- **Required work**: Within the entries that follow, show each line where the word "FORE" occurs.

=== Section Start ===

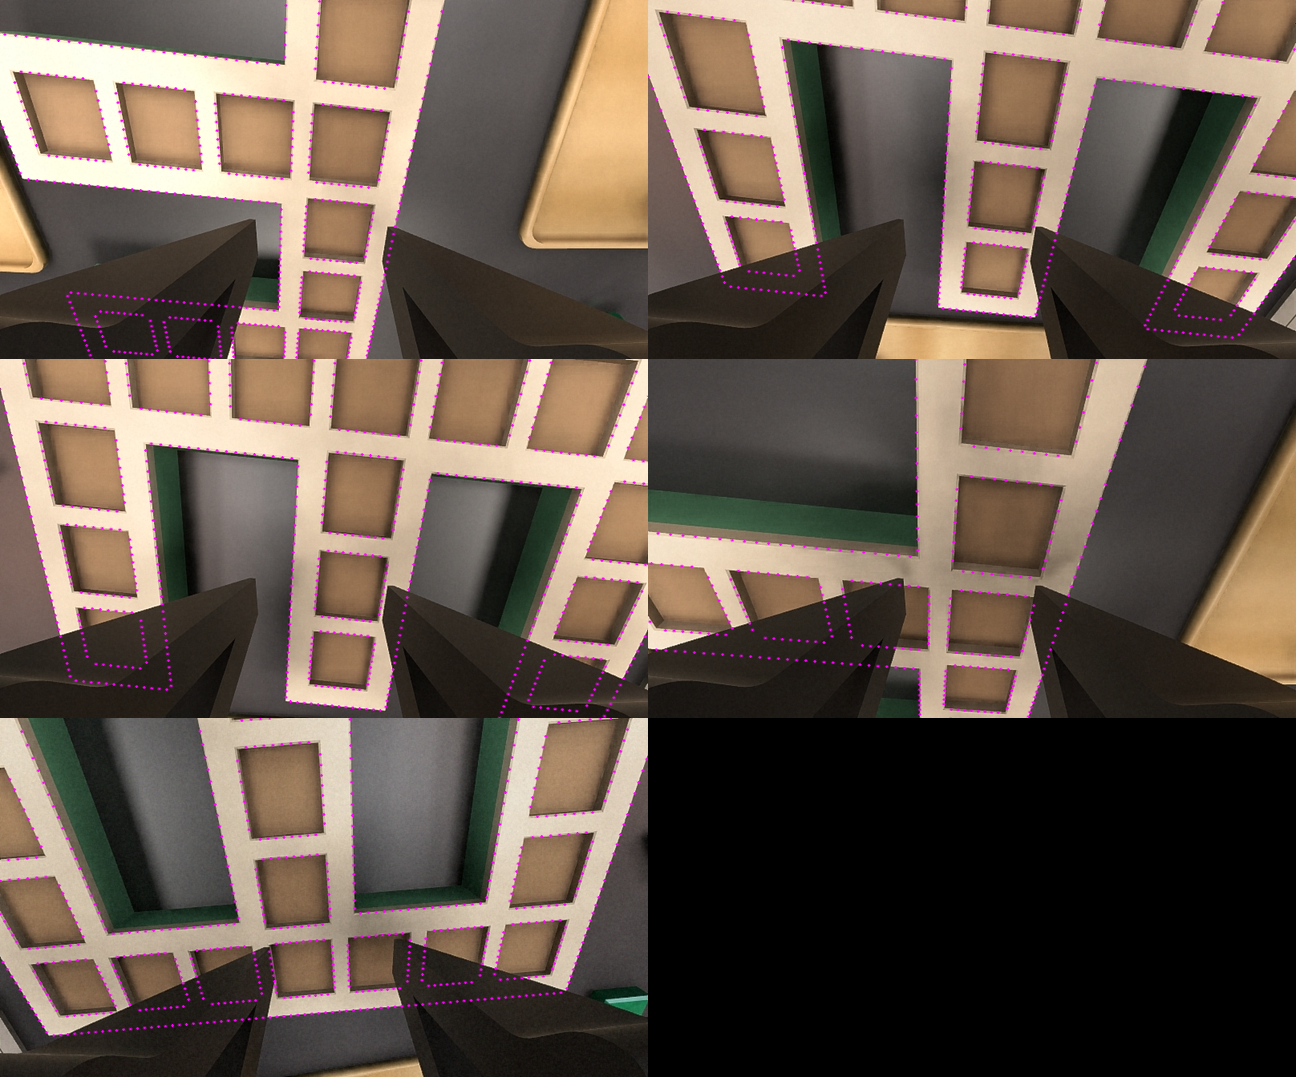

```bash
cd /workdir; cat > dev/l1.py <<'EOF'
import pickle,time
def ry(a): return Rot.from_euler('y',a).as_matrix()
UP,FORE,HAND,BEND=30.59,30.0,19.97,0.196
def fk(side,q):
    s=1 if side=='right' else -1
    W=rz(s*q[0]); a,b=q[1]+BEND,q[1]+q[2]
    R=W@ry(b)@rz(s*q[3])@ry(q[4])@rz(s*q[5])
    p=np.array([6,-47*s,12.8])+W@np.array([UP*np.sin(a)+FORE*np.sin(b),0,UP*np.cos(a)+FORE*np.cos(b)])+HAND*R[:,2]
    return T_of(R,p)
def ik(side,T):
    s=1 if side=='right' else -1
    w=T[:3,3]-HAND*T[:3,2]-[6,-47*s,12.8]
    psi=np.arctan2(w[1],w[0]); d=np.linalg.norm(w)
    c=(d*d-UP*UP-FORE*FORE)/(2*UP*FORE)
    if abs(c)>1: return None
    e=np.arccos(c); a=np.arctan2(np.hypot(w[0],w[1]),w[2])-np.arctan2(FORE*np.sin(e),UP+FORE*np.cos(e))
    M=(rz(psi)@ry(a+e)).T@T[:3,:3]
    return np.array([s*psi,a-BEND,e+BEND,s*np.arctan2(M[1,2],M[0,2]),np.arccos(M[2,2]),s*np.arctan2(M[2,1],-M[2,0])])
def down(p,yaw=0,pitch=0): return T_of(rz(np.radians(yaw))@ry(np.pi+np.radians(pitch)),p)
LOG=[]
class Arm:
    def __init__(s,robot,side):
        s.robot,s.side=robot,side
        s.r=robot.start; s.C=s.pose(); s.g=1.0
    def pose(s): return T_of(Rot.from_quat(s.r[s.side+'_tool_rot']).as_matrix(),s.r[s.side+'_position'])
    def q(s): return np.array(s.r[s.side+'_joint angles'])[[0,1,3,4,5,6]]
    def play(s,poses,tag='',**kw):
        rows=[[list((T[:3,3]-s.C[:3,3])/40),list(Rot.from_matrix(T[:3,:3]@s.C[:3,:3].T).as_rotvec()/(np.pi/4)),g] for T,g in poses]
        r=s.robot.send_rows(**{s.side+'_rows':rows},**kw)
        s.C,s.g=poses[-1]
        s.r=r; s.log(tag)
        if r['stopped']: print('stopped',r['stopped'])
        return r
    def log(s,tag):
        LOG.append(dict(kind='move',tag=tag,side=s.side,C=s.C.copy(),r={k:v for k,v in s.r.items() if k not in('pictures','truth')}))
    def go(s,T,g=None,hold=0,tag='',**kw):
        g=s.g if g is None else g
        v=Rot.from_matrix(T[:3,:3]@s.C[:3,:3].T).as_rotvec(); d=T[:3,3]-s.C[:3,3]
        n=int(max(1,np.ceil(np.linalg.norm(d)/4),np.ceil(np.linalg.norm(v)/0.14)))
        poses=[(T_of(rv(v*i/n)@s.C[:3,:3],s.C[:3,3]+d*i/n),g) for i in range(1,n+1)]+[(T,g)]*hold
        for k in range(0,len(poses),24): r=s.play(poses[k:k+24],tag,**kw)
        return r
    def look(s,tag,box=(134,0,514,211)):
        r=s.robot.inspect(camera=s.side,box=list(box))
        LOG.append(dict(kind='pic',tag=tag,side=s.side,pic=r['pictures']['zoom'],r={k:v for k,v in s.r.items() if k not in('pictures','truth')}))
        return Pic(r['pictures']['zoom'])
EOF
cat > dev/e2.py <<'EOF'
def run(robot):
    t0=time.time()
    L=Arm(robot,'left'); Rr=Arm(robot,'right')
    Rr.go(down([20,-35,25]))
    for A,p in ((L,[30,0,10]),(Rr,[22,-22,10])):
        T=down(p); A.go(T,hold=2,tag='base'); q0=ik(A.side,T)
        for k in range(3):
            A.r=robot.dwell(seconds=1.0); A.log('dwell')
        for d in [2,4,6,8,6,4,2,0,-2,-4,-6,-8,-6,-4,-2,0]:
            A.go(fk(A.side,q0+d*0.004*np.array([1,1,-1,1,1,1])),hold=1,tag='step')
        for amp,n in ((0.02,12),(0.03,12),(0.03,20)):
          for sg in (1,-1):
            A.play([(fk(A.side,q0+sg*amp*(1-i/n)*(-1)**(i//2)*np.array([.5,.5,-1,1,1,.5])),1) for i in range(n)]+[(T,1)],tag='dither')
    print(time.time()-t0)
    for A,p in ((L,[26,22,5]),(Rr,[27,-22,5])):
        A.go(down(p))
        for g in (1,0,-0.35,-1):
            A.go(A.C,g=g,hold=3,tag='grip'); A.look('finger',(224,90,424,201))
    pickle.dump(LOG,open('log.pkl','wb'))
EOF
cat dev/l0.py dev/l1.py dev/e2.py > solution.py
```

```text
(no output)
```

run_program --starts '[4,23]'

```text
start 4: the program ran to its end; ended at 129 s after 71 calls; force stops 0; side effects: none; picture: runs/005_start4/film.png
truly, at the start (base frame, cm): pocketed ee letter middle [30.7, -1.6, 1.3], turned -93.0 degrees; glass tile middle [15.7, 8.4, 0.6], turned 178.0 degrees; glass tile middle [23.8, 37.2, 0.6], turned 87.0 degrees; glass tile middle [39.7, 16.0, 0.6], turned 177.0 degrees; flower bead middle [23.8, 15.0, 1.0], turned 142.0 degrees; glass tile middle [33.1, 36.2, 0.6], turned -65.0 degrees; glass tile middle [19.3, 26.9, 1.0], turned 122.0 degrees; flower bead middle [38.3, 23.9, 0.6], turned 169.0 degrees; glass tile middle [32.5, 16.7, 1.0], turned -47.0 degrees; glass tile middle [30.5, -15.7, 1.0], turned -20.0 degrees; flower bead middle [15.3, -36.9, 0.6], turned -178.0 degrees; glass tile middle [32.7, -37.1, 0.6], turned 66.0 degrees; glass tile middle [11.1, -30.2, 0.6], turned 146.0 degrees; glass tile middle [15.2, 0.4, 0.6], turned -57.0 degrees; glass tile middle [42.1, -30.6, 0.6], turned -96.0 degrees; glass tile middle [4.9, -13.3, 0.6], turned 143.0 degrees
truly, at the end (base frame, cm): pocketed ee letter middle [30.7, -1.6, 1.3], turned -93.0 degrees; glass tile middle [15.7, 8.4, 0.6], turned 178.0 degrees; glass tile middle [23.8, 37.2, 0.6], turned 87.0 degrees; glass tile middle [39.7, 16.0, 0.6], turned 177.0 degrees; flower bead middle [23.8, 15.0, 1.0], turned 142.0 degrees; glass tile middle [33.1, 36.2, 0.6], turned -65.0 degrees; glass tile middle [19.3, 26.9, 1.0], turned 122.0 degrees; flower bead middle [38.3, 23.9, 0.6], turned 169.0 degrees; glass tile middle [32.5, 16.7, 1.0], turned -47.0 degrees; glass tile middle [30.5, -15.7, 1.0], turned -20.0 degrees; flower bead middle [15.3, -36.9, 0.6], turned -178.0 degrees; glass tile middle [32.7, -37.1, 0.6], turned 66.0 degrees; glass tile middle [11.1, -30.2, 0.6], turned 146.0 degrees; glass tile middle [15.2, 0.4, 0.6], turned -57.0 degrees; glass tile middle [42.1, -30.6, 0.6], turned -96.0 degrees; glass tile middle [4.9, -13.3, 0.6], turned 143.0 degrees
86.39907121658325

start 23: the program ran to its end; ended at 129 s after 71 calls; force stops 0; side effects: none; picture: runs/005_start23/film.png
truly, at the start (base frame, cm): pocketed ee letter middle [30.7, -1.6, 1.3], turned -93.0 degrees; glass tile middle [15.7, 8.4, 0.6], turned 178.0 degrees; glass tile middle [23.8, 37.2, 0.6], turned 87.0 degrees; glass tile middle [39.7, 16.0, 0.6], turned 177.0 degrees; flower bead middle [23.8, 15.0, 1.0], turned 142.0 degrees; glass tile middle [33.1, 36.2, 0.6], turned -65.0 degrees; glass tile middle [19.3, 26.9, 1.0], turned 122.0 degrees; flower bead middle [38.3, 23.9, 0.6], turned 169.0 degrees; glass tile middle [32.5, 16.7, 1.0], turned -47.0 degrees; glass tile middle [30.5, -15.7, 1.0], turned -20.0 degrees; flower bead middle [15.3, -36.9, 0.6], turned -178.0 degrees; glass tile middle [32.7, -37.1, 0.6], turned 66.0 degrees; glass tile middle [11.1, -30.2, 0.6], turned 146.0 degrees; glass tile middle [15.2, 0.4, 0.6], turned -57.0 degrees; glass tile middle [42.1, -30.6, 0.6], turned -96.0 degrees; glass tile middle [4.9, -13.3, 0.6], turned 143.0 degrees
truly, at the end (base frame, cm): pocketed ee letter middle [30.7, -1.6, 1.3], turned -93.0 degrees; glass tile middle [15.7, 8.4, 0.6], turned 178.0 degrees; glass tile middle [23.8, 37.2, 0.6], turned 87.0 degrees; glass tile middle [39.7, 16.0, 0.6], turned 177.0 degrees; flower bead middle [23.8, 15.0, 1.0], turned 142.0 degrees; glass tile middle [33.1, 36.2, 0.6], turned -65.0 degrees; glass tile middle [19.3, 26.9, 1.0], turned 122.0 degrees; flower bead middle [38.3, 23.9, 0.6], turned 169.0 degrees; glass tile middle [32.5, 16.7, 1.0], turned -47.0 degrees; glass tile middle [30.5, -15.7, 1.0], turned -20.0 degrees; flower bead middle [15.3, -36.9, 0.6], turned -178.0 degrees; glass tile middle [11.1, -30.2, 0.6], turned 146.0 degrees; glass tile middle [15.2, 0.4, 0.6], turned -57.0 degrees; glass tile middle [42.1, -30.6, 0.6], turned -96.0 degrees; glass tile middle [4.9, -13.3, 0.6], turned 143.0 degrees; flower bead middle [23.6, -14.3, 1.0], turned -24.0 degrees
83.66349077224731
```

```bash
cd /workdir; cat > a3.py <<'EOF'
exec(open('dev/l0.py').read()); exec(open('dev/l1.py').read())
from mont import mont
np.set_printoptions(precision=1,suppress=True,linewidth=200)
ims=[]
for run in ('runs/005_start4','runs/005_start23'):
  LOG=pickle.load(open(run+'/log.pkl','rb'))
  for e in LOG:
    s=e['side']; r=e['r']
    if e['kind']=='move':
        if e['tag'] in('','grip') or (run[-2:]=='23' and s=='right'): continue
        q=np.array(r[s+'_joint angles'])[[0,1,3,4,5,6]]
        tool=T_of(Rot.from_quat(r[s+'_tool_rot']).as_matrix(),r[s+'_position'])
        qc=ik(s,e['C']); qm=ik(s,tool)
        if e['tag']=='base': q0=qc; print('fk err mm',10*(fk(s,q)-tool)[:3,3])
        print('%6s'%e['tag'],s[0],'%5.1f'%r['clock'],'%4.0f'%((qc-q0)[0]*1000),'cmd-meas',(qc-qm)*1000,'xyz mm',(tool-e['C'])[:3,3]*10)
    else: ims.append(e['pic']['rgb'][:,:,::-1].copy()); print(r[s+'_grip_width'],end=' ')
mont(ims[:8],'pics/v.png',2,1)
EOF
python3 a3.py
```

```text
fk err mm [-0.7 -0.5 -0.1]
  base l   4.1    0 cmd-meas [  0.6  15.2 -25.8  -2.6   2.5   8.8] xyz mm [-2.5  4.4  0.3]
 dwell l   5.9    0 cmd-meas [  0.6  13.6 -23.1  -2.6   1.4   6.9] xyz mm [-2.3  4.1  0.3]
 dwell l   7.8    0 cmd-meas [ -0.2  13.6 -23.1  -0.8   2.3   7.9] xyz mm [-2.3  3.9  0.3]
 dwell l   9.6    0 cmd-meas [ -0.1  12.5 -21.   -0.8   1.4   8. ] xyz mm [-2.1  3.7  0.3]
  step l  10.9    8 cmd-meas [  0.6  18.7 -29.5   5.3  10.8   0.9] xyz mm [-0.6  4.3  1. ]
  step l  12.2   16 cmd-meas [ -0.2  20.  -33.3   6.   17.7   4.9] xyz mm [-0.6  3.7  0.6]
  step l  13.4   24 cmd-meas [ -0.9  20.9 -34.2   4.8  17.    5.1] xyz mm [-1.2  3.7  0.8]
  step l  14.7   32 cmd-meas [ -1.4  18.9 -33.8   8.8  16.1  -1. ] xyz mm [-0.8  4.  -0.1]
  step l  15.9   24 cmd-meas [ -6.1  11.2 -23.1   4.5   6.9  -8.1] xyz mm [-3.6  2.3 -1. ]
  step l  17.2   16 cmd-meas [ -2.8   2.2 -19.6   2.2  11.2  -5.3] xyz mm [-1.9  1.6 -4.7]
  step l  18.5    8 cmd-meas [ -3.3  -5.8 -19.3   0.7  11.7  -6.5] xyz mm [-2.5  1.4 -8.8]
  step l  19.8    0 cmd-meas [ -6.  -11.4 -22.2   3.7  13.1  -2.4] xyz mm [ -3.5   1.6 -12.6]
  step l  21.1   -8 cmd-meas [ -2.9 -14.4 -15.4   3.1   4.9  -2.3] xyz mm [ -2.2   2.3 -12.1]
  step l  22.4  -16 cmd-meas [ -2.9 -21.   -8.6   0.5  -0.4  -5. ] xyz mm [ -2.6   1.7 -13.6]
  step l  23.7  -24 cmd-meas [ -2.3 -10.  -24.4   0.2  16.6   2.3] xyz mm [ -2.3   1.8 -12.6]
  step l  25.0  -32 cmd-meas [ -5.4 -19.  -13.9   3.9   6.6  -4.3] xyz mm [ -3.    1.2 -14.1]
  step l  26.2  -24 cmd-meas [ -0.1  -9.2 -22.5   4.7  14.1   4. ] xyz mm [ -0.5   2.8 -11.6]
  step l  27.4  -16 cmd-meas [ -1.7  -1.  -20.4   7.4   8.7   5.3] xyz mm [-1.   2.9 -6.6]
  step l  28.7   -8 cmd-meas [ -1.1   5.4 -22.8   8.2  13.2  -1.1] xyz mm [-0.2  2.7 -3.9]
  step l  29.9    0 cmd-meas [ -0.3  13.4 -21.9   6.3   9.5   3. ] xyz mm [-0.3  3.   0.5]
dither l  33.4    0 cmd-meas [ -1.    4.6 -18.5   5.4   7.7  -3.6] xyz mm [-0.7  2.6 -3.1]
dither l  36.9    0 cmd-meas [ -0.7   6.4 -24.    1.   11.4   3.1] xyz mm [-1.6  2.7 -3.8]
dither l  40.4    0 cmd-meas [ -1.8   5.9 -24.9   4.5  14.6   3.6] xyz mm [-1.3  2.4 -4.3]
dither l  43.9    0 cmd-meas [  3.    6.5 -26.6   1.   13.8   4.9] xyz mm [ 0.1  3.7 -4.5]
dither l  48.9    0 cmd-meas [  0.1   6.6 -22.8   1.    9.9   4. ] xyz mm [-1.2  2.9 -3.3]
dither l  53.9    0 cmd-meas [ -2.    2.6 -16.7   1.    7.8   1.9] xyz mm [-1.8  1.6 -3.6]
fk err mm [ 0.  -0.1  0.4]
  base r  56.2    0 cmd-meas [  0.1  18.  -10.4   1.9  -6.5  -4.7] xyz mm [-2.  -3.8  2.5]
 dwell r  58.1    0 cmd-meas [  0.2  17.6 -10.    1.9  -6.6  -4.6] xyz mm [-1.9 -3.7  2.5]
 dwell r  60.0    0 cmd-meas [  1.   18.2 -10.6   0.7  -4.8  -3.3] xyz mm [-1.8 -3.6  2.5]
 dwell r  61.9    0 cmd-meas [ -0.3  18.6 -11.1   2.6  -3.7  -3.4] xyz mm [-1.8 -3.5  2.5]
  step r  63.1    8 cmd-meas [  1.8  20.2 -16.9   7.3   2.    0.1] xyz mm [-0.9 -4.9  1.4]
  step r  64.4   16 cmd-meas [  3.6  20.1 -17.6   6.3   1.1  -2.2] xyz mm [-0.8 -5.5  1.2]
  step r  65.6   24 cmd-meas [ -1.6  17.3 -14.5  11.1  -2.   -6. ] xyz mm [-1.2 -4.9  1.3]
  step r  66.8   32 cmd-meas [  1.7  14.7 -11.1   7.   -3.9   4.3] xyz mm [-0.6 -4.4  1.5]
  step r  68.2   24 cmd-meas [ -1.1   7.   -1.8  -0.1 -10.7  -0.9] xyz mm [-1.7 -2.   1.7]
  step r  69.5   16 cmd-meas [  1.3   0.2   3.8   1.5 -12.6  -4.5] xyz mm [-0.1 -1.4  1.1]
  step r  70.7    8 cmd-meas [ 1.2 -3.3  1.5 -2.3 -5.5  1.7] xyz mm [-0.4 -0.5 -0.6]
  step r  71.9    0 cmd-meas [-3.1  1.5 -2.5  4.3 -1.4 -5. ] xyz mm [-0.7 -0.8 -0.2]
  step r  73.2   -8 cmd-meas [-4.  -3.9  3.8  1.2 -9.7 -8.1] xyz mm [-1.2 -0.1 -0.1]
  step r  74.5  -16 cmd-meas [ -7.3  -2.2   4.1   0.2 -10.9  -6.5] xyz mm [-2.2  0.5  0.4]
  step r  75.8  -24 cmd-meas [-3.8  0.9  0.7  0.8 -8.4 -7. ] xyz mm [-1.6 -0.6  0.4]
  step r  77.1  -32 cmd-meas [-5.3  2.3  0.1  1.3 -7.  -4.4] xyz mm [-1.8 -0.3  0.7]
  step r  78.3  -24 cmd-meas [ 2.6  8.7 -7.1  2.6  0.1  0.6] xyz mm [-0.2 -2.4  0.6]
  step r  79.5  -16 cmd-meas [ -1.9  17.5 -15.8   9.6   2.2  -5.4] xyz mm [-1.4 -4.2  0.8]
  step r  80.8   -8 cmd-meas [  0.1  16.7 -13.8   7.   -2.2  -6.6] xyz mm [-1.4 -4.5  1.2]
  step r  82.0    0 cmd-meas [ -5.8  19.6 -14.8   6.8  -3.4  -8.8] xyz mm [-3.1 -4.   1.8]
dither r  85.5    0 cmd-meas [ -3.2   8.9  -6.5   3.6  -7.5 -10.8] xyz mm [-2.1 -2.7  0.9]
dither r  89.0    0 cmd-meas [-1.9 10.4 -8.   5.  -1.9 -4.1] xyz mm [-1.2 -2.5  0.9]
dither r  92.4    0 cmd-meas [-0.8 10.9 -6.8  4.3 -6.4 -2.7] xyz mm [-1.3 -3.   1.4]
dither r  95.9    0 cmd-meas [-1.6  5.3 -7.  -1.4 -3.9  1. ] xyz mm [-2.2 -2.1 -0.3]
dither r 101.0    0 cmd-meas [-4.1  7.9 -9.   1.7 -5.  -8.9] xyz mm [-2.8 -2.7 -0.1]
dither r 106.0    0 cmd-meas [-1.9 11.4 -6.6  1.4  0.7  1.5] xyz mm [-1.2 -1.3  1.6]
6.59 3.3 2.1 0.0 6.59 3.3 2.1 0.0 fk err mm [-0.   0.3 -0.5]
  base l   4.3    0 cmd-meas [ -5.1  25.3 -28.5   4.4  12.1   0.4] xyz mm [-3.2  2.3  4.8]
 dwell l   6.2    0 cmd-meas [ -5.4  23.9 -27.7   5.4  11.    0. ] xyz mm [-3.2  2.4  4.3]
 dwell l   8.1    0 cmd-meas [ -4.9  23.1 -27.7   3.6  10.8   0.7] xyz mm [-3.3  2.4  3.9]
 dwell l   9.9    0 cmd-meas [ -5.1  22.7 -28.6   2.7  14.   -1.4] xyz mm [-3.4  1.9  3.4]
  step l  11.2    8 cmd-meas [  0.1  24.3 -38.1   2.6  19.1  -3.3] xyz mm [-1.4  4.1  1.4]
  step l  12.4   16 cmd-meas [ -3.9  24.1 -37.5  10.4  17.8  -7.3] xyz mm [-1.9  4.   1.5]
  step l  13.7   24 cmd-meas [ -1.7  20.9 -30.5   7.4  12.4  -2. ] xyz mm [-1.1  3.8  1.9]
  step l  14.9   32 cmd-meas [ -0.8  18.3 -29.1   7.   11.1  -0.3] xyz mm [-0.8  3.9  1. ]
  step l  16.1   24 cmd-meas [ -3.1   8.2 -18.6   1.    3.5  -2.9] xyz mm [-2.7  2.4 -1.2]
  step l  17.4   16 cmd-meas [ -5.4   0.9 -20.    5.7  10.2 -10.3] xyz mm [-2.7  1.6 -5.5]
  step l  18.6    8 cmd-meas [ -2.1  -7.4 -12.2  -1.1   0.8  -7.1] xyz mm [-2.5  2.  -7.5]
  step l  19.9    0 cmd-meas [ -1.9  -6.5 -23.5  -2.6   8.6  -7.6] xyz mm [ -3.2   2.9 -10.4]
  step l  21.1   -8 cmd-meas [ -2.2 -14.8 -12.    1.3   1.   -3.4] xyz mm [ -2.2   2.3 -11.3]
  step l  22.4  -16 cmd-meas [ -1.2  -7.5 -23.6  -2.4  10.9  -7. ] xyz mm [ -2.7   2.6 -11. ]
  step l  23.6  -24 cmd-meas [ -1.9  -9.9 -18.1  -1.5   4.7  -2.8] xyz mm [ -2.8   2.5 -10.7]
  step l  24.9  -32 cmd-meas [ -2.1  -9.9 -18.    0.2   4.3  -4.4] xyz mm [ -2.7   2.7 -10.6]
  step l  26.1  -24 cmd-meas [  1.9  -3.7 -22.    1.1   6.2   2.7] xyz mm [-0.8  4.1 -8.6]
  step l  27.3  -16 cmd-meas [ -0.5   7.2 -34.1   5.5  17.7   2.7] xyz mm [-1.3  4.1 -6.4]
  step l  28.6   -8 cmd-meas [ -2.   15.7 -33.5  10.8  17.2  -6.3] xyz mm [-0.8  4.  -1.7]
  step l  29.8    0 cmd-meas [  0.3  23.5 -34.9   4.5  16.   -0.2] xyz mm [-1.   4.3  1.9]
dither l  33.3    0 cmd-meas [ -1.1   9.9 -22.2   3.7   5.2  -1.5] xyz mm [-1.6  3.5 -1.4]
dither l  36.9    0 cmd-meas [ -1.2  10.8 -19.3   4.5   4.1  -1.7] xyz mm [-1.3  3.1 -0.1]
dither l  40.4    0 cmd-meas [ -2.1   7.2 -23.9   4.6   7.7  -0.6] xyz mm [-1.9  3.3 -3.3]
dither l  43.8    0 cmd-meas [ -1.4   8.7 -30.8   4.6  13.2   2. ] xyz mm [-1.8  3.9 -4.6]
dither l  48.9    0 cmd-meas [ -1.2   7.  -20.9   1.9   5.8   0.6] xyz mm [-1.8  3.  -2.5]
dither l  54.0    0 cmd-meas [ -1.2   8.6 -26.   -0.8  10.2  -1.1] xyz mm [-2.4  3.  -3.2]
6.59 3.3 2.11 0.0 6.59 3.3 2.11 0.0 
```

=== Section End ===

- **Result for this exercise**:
UP,FORE,HAND,BEND=30.59,30.0,19.97,0.196
    p=np.array([6,-47*s,12.8])+W@np.array([UP*np.sin(a)+FORE*np.sin(b),0,UP*np.cos(a)+FORE*np.cos(b)])+HAND*R[:,2]
    c=(d*d-UP*UP-FORE*FORE)/(2*UP*FORE)
    e=np.arccos(c); a=np.arctan2(np.hypot(w[0],w[1]),w[2])-np.arctan2(FORE*np.sin(e),UP+FORE*np.cos(e))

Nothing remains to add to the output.